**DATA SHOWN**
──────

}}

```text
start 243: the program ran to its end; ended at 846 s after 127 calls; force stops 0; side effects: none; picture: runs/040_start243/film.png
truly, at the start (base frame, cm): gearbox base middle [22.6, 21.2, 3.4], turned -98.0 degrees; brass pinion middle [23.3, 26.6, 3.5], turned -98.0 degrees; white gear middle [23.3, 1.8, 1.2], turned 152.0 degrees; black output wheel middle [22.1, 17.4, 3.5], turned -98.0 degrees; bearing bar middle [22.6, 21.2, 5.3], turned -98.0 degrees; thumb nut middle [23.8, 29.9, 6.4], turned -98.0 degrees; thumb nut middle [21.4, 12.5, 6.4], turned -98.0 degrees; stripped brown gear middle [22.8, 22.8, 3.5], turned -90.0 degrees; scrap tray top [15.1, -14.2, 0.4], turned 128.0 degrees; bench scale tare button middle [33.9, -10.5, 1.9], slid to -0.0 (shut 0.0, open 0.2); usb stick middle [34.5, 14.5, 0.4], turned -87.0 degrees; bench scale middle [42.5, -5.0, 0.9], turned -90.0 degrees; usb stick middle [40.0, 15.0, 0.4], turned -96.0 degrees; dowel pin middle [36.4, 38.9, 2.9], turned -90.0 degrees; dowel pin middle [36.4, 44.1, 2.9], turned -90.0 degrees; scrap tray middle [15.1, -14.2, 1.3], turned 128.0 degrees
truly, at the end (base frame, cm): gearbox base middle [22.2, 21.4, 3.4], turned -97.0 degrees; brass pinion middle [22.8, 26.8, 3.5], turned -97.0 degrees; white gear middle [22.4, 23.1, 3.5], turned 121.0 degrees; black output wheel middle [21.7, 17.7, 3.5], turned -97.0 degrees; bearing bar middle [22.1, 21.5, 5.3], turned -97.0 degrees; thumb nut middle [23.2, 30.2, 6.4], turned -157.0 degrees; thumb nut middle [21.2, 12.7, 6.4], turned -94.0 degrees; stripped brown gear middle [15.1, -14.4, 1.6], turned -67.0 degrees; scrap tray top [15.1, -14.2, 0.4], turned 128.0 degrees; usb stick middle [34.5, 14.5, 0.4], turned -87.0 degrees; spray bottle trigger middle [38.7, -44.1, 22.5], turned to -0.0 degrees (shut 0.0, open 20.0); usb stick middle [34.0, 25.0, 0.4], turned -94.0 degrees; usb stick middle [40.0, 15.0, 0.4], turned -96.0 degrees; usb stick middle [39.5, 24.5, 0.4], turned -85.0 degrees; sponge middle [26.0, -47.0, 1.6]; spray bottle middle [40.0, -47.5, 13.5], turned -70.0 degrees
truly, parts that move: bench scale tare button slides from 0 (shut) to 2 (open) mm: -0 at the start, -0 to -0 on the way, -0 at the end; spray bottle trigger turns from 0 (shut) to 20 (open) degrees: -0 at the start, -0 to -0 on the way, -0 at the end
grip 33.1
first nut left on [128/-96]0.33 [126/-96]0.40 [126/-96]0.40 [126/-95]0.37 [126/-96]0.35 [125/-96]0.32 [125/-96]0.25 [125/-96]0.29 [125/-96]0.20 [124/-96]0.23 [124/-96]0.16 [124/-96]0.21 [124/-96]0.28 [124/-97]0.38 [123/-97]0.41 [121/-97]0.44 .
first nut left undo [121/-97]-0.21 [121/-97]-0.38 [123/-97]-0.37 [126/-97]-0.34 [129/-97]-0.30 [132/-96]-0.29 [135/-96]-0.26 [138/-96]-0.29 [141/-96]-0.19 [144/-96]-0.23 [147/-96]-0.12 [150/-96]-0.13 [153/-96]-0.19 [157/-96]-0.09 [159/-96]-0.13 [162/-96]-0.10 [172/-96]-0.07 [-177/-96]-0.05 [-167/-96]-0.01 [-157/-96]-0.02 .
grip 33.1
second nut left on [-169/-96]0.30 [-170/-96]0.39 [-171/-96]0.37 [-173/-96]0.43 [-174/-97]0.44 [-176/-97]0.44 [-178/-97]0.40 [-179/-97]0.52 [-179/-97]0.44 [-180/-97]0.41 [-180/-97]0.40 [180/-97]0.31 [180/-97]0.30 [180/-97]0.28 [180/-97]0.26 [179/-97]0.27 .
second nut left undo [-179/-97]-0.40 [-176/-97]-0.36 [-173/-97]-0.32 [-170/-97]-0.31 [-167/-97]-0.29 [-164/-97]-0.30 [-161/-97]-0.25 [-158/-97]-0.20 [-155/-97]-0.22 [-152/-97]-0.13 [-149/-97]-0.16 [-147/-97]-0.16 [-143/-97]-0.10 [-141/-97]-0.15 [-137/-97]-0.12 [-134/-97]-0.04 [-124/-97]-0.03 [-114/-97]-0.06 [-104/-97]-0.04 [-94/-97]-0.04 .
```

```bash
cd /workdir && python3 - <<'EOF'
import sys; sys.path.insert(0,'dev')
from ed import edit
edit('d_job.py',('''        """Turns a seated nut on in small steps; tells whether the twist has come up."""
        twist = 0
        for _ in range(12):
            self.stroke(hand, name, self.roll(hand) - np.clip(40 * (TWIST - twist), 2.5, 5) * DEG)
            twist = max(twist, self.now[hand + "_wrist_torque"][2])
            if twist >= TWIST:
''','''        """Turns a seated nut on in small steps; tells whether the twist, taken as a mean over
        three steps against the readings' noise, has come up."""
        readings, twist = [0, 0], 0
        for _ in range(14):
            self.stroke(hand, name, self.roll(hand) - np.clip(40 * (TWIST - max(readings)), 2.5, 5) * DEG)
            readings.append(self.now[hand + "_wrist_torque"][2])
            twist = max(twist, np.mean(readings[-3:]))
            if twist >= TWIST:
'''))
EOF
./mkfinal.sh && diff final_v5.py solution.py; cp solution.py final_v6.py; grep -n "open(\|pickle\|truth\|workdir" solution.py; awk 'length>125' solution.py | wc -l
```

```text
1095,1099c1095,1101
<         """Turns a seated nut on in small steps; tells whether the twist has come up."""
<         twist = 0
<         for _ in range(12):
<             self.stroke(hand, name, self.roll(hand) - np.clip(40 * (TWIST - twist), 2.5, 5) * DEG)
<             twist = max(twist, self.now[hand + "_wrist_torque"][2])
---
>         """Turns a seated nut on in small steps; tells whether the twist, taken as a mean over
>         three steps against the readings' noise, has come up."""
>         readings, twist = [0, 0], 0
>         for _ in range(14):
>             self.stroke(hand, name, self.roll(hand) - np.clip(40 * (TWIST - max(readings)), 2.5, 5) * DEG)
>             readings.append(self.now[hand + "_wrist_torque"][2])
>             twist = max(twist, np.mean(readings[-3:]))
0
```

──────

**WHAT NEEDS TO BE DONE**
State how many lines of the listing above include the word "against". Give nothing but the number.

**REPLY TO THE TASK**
2